Her women soothed her. They knew that her, nights had been spent in love-making with the Duke of Guise, but Margot often managed to convince others as she convinced herself. Now she saw herself as the reluctant bride, the tool of her brother and her mother, forced to marry a man whom she hated. Did she hate Henry of Navarre? He was not without his attraction. She had felt mildly interested when he had cocked a shrewd eye at her and winked in an extremely vulgar and provincial manner. Perhaps she did not exactly hate him; but it was far more dramatic to hate than to feel mildly indifferent, therefore she must declare she hated Henry of Navarre.

For all her misery she could not help but delight in her own appearance.

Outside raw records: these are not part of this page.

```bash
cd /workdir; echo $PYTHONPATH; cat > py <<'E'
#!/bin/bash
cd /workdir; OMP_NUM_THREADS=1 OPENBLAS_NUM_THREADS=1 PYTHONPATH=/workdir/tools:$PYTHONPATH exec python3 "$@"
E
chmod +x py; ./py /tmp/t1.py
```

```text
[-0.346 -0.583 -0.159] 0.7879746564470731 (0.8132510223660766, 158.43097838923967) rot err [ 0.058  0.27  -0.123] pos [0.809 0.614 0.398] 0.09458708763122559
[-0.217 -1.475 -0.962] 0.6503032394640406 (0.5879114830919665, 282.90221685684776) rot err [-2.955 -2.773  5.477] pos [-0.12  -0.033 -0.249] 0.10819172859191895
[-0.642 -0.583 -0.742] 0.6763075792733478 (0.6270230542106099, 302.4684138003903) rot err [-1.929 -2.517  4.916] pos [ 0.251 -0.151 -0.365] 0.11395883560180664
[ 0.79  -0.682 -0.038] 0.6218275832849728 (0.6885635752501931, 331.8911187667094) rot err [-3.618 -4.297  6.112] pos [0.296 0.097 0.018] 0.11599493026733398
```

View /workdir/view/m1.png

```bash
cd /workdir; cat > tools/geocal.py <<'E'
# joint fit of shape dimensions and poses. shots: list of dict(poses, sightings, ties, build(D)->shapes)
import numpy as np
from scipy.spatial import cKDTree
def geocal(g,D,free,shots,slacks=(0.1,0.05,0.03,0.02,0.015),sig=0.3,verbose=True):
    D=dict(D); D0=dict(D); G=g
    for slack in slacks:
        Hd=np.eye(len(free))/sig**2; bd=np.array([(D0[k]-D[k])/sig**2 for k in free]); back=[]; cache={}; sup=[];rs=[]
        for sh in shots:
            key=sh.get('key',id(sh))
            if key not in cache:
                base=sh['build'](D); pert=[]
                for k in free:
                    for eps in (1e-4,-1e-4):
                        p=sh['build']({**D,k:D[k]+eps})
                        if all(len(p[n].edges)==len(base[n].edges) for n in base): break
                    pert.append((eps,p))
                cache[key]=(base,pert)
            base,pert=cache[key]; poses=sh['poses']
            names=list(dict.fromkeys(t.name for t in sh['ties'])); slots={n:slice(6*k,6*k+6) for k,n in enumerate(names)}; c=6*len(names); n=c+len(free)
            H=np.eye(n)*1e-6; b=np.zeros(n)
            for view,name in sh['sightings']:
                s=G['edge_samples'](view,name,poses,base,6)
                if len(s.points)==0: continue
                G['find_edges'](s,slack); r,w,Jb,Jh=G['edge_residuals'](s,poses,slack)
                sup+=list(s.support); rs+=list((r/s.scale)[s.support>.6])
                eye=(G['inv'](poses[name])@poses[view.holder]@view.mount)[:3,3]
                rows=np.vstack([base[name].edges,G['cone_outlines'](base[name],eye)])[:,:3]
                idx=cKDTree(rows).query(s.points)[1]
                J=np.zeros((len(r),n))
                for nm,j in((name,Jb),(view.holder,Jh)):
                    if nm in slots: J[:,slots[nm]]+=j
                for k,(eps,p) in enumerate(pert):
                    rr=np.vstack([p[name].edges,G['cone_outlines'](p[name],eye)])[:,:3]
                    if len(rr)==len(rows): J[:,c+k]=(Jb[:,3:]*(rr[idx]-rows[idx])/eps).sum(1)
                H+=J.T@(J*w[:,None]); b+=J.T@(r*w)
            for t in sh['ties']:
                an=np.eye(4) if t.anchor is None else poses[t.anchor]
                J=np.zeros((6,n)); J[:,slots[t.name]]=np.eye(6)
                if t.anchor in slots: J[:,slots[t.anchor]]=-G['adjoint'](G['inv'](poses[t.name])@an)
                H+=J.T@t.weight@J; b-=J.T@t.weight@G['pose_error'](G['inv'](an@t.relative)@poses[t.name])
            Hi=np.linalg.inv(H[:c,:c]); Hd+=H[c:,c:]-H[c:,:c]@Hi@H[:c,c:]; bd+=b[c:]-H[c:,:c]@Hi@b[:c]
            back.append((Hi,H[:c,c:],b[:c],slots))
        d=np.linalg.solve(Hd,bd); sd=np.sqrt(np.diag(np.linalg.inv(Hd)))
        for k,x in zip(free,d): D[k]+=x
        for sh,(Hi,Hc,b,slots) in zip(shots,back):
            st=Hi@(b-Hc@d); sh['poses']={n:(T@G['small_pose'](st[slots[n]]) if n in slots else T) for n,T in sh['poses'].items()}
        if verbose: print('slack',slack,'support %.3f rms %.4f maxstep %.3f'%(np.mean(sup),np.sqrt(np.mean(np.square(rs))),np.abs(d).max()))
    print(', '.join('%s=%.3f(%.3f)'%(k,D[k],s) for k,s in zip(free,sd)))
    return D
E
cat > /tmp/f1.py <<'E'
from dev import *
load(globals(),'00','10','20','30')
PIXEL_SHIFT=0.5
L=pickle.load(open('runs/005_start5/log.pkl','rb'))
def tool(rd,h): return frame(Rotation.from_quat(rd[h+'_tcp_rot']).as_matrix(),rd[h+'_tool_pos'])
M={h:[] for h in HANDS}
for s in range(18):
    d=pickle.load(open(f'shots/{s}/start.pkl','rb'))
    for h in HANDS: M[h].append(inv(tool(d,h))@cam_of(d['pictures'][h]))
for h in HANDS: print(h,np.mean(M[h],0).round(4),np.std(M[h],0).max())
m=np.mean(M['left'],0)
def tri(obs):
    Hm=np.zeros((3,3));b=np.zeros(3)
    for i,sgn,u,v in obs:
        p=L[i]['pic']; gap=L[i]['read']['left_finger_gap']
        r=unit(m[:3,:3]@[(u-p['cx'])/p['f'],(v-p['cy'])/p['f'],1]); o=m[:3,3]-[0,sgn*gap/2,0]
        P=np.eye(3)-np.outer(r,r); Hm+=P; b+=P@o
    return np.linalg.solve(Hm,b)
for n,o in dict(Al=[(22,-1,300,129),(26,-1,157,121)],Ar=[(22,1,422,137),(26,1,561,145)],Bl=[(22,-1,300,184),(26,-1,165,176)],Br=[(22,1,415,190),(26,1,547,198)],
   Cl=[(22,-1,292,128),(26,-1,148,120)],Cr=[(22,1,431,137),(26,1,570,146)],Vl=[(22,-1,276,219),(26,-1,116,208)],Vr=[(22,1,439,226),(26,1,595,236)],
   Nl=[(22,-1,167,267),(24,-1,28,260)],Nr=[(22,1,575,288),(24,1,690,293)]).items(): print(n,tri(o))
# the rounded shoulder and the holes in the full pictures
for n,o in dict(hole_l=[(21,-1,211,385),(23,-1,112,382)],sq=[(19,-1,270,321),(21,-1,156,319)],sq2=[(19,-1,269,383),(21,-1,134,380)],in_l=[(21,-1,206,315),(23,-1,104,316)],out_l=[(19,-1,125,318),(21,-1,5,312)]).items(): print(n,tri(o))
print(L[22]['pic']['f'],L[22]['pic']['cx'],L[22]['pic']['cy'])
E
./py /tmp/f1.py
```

She touched the crown on her head. How well it became her! By this marriage she would be a Queen, and even her beloved Henry of Guise could not have made her a Queen; yet this coarse fellow whom she hated was a King. She put on her cape of ermine; then she stood still admiring herself while the blue cape glittering with the crown jewels was put about her. She looked over her shoulder at the long train which would need three to carry it—and they must be Princesses. Nothing else would be suitable for a Queen. She laughed with pleasure, and then remembered that she was a most reluctant bride.